Thursday, August 23, 2018

Bondage Crisis?

I think I preferred the 'silly season' when it was all stories about UFOs, poltergeists and the Loch Ness monster.  Nowadays, most tabloids seem to print that sort of stuff all year round and the 'quality' press would never touch it with a barge pole.  Which means that, right now, the press are desperate to fill their pages with just about any old tat dressed up as a 'real' new story.  Hence, in today's Guardian we get served a ridiculous and poorly researched piece on how the Bond franchise is in 'crisis' because Danny Boyle has stepped down as director with only months to go before shooting is set to commence on the next film.  Apparently, this could delay production and release dates and even result in Daniel Craig leaving the series.  All utter nonsense with no evidence to back up these claims.  For one thing, it overestimates the importance of a director to the success of commercial films, particularly big budget behemoths like Bond movies.  Many films have suffered enforced directorial changes whilst actually in production, yet have not suffered at the box office, (The Wizard of Oz springs to mind - accredited to Victor Fleming, two or three other directors also worked on it, most notably King Vidor who shot the black and white sequences topping and tailing the film).  Previous Bond movies have also gone into production with incomplete scripts (Tomorrow Never Dies and Quantum of Solace, for example) yet have still performed at he box office.

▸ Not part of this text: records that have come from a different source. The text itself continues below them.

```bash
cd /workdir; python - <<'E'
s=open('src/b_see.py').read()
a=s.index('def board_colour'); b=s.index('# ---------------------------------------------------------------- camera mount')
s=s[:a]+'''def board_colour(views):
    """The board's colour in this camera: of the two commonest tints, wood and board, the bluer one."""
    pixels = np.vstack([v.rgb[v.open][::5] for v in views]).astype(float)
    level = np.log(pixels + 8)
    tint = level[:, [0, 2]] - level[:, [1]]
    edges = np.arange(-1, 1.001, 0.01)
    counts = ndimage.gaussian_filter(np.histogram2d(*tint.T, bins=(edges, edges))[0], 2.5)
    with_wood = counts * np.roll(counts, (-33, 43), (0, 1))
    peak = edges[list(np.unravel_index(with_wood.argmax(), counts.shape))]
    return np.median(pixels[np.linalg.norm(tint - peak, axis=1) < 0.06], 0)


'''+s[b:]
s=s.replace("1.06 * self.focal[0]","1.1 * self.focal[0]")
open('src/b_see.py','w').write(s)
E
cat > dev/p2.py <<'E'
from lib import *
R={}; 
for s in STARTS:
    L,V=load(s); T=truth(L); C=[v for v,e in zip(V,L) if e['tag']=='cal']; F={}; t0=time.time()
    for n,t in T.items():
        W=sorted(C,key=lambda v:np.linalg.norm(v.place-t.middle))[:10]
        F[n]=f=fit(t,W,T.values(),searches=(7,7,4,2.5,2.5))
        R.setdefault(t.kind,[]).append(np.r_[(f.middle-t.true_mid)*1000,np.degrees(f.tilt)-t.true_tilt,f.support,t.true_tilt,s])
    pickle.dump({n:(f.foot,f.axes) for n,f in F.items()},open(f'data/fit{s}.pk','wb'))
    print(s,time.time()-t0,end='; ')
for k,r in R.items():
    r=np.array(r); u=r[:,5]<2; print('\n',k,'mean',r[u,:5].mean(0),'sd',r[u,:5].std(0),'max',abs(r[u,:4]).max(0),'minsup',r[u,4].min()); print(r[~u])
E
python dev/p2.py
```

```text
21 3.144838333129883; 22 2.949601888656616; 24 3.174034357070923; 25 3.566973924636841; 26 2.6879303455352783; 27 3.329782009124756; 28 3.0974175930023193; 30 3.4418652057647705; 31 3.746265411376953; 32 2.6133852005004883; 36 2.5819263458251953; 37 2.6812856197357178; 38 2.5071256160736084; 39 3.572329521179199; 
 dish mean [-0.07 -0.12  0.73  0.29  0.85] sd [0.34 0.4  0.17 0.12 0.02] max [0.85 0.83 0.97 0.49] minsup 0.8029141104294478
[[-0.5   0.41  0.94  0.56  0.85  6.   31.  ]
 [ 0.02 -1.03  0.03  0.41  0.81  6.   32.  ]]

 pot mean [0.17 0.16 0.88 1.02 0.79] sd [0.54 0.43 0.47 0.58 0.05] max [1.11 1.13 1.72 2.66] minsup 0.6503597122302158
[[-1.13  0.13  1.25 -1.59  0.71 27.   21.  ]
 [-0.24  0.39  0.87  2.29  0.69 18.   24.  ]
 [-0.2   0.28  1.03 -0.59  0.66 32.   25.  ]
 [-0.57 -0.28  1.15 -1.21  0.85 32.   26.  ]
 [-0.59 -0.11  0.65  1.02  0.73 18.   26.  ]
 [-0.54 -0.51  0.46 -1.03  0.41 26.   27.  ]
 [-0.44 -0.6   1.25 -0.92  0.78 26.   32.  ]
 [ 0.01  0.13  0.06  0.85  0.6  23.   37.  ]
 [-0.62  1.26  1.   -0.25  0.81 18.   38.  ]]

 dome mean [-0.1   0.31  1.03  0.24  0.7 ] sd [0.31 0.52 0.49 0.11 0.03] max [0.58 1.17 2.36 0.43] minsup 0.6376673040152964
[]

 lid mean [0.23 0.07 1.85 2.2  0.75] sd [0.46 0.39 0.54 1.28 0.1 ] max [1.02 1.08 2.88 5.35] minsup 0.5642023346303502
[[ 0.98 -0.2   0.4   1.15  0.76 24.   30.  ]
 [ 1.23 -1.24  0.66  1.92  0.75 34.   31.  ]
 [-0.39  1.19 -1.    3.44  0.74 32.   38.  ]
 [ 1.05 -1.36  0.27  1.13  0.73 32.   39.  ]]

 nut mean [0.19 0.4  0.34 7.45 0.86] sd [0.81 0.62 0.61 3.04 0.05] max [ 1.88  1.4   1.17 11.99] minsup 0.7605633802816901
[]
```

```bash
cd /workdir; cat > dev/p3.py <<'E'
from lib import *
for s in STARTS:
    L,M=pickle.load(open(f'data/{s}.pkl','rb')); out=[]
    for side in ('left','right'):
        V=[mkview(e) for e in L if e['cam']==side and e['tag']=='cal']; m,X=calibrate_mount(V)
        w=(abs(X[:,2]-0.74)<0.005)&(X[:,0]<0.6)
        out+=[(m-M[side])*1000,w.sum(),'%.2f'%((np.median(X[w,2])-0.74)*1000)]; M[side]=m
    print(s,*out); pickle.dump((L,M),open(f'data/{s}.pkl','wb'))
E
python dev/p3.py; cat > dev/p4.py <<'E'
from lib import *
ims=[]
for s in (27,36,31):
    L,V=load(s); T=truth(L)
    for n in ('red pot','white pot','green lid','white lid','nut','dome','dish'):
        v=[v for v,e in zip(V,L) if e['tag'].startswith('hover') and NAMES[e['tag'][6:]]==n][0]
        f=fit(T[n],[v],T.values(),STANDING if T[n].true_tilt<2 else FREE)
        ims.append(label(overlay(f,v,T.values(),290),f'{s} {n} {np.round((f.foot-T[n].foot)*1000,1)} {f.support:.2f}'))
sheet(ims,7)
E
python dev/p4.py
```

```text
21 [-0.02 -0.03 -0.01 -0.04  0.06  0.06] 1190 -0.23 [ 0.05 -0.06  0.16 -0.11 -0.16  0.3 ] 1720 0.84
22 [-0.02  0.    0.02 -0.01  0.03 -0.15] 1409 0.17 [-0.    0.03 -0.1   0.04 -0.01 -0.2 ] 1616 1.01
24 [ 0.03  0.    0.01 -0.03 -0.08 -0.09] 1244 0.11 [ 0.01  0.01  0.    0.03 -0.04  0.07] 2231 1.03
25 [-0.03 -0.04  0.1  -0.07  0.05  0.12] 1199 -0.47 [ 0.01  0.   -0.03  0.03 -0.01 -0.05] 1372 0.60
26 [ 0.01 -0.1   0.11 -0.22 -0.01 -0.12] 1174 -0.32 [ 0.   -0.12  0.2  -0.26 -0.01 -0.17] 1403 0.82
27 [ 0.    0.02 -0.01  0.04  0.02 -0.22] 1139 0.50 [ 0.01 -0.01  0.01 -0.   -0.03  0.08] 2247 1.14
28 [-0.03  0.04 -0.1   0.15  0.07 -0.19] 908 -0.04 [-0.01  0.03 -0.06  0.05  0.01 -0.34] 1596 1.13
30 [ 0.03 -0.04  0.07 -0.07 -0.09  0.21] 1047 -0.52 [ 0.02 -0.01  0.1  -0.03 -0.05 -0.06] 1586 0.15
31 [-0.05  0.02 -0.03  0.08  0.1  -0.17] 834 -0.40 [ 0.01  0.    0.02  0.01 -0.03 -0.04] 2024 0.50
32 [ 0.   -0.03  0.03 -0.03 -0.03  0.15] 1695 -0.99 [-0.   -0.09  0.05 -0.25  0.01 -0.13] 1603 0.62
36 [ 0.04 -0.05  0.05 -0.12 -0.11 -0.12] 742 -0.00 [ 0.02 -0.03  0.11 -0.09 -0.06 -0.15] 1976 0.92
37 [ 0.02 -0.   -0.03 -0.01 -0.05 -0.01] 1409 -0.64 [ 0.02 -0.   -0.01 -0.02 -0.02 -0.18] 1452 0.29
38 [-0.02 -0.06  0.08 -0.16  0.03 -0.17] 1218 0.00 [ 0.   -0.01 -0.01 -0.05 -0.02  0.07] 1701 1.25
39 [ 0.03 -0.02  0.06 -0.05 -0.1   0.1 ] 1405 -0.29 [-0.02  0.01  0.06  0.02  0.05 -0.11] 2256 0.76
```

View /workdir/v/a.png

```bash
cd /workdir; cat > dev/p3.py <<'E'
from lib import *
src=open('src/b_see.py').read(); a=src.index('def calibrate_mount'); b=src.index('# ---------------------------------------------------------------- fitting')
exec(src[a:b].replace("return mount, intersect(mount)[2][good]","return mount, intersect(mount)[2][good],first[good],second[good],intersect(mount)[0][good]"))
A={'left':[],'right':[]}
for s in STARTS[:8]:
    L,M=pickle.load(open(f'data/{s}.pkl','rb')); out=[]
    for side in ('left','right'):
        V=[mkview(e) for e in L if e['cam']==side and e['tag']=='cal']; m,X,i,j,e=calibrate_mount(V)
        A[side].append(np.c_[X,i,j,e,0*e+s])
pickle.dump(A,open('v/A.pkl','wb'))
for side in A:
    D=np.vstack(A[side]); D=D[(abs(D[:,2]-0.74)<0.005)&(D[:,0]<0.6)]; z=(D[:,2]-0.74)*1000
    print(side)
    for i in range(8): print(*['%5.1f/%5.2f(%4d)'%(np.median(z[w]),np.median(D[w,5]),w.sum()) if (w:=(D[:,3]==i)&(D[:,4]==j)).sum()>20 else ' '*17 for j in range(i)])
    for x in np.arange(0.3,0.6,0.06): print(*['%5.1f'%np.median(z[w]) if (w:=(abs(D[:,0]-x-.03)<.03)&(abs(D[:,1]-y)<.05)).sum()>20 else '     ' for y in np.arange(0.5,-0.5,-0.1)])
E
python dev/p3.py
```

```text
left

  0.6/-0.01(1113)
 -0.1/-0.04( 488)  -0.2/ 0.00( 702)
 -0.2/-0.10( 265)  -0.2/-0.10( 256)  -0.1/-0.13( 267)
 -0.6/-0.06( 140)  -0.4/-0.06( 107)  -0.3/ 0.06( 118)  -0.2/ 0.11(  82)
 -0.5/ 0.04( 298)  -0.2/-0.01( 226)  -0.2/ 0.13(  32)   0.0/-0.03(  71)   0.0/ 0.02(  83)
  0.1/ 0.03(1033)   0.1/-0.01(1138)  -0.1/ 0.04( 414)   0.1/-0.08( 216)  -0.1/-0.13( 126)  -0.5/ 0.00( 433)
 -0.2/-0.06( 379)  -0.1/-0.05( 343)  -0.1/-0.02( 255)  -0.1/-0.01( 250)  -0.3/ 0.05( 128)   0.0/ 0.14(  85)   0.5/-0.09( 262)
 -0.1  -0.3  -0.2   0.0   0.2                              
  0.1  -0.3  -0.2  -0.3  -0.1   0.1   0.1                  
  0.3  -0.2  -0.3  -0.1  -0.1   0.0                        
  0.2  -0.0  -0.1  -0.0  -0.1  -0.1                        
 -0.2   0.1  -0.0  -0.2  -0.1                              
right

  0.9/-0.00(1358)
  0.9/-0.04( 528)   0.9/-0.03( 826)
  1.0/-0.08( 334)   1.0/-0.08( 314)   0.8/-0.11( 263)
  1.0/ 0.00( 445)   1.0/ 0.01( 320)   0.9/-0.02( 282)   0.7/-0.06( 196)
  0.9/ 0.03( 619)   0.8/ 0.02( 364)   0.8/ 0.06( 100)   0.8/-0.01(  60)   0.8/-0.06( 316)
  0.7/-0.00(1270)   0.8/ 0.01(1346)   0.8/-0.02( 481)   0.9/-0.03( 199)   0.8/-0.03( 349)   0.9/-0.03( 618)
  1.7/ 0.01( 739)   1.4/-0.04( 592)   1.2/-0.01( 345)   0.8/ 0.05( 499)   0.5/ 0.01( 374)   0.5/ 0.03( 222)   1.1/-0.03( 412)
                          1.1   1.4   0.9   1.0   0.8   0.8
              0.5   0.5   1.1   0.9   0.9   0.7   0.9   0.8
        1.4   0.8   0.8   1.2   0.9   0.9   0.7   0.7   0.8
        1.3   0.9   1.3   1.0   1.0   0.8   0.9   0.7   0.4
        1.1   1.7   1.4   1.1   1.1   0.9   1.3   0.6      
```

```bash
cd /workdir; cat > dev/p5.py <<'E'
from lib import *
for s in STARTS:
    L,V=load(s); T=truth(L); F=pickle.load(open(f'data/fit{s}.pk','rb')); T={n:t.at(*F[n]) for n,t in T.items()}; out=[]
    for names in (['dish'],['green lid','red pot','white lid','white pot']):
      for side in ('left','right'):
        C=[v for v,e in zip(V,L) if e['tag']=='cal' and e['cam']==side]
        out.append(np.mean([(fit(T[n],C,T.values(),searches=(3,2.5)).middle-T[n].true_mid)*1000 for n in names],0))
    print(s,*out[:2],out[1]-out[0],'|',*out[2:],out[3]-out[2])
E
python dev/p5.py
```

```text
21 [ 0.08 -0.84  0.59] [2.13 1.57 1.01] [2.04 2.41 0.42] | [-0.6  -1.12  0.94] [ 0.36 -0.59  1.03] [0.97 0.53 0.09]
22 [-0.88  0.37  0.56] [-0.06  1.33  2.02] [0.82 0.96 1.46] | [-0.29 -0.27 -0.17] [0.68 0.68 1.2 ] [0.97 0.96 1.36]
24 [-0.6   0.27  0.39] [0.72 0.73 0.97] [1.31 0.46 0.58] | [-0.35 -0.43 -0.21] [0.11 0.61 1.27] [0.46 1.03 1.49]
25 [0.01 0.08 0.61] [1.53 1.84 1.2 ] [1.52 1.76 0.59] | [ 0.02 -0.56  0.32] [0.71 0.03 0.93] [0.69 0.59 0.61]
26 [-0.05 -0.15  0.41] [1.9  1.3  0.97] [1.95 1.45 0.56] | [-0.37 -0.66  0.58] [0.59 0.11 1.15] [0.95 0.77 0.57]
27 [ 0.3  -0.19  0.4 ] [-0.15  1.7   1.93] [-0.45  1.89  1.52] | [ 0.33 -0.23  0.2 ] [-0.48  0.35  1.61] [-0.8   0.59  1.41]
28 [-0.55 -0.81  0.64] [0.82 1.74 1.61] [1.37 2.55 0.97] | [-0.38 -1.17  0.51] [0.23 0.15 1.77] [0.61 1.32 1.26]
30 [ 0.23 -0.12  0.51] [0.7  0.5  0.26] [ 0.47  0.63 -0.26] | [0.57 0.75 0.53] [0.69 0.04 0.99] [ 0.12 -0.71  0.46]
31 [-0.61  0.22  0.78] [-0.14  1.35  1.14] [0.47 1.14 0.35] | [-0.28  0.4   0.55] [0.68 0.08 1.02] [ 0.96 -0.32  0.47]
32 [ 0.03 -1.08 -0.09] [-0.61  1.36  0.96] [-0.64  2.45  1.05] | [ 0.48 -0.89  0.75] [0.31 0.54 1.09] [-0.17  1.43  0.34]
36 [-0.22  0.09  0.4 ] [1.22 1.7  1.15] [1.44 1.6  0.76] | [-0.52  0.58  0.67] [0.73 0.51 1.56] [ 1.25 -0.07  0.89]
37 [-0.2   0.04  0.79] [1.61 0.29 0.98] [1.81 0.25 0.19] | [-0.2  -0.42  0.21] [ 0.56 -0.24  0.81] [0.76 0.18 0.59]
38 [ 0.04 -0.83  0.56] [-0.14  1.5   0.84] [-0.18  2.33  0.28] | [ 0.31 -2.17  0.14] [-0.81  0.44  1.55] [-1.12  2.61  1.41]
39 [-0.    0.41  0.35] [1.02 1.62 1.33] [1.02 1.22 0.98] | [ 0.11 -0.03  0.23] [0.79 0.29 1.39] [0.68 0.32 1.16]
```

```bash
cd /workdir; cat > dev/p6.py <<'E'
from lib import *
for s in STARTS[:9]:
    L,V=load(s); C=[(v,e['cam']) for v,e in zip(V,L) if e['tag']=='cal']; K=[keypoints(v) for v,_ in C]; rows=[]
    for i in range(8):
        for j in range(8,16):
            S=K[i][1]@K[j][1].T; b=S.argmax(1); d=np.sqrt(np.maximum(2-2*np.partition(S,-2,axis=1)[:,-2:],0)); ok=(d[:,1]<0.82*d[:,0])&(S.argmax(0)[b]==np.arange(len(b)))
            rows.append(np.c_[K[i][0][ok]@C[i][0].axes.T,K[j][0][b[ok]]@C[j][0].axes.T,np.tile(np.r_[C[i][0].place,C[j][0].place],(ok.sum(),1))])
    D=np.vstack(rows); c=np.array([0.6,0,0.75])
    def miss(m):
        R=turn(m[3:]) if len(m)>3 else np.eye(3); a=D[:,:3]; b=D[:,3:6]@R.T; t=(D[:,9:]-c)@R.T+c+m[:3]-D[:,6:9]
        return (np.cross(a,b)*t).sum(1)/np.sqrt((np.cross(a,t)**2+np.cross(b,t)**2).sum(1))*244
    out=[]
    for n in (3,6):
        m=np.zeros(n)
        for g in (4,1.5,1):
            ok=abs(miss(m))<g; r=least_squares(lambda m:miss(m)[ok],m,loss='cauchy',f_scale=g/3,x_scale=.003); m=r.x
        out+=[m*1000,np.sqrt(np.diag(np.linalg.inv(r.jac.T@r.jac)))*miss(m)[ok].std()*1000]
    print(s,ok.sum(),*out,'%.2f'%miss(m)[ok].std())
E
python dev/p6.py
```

But, of course, this is different somehow.  Apparently the Danny Boyle script was just too topical for a Bond movie, the writer of the article claims, leading to 'artistic differences' with Eon Productions.  Which seems unlikely, as, since the latter few Roger Moore films, the Bond movies have increasingly drawn upon current events to inspire their scripts, in order to keep them feeling relevant to contemporary audiences.  This is another case, I suspect, of my pet hate - people who write about films they haven't actually seen.  Besides, if Eon really didn't like the script Boyle wanted to direct from, they've supposedly already got another complete script, written before Boyle came on board, to fall back on.  But, as if this concoction of supposition, half truths and basic ignorance wsn't enough, later on in the same edition of The Guardian we had another opinion piece on Bond, this time telling us (again) that the franchise was played out and simply couldn't be modernised.  Which, again, shows a willful ignorance of the series as a whole.  The producers have proven surprisingly adept at subtly adapting the character, subject matter and style of the movies in order to ensure that they chime with contemporary audiences, successfully seeing off would be rivals into the bargain.  Again, try watching the bloody films before you try commenting on them.